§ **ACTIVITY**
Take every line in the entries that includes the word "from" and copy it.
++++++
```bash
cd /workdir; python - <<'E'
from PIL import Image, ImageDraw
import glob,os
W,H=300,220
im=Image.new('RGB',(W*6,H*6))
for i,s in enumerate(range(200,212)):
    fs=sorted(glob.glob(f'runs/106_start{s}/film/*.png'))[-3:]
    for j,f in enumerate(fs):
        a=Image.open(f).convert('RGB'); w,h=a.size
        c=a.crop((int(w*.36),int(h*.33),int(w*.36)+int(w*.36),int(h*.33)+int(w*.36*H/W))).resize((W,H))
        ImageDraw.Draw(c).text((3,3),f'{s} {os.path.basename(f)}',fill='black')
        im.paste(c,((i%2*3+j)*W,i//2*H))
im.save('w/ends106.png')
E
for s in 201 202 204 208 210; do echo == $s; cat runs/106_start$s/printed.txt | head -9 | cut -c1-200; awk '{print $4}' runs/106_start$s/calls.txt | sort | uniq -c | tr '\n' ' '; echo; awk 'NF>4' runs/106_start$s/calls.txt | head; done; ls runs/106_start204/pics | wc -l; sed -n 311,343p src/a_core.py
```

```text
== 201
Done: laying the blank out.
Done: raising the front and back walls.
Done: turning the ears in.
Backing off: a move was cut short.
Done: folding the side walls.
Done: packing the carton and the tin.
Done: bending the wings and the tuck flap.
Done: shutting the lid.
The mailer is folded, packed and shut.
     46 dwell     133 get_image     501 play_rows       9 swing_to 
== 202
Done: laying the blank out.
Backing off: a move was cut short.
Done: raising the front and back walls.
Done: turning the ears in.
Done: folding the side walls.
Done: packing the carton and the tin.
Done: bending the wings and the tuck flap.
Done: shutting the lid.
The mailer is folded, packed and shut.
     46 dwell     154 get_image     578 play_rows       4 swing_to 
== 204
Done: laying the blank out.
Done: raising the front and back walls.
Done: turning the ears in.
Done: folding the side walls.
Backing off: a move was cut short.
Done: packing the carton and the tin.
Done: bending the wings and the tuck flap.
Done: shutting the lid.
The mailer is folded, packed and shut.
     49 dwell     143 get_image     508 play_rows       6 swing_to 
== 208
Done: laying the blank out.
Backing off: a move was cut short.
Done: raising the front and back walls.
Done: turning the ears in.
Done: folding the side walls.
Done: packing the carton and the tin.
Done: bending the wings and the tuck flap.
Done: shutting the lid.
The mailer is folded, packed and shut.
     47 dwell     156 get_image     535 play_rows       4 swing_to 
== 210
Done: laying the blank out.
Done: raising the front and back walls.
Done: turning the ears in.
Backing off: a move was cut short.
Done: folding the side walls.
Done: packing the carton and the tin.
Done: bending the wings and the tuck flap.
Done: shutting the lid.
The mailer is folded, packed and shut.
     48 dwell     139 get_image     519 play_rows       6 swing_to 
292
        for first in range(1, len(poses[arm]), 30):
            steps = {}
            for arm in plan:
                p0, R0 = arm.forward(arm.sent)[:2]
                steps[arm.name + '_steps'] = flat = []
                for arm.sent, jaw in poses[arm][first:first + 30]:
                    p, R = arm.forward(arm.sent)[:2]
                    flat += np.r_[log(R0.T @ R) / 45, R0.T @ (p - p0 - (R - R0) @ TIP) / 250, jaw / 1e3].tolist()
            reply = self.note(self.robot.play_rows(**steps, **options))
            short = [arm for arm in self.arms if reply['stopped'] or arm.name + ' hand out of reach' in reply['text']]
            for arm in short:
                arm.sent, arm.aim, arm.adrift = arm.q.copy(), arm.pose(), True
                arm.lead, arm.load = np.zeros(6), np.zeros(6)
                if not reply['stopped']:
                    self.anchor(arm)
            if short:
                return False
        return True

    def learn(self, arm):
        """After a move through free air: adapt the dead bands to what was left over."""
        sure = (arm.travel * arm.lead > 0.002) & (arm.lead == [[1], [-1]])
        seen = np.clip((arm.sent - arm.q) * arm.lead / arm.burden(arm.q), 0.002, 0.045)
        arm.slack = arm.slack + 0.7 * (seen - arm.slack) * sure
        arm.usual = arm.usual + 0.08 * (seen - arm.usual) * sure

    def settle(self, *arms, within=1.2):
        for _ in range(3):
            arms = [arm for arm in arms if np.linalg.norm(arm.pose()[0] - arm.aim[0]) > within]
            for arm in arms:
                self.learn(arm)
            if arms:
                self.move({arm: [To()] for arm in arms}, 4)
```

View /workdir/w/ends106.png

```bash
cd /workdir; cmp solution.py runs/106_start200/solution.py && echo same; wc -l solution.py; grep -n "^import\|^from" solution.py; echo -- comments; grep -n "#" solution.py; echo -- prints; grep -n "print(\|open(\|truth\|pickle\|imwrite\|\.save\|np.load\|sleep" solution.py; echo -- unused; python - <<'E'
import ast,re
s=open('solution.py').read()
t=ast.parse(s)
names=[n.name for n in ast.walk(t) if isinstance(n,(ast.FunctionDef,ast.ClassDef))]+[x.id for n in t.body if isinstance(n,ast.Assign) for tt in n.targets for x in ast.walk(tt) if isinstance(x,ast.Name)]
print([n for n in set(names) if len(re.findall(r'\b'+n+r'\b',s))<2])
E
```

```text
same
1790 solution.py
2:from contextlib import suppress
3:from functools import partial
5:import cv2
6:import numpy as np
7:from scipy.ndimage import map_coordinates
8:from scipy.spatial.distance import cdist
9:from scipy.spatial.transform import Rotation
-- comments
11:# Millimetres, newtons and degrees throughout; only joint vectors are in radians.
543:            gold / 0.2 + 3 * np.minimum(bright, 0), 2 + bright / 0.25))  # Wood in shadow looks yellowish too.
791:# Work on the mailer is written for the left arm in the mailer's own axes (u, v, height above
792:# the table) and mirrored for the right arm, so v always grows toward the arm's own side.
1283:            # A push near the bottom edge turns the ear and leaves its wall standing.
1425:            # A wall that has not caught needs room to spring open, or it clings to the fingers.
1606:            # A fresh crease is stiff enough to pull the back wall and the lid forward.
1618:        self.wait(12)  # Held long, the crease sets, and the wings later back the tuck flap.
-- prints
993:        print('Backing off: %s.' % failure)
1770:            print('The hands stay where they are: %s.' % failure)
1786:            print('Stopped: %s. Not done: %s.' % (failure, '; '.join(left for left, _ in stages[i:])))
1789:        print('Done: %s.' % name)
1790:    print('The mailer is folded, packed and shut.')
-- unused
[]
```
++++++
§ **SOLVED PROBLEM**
from PIL import Image, ImageDraw
cd /workdir; cmp solution.py runs/106_start200/solution.py && echo same; wc -l solution.py; grep -n "^import\|^from" solution.py; echo -- comments; grep -n "#" solution.py; echo -- prints; grep -n "print(\|open(\|truth\|pickle\|imwrite\|\.save\|np.load\|sleep" solution.py; echo -- unused; python - <<'E'
2:from contextlib import suppress
3:from functools import partial
7:from scipy.ndimage import map_coordinates
8:from scipy.spatial.distance import cdist
9:from scipy.spatial.transform import Rotation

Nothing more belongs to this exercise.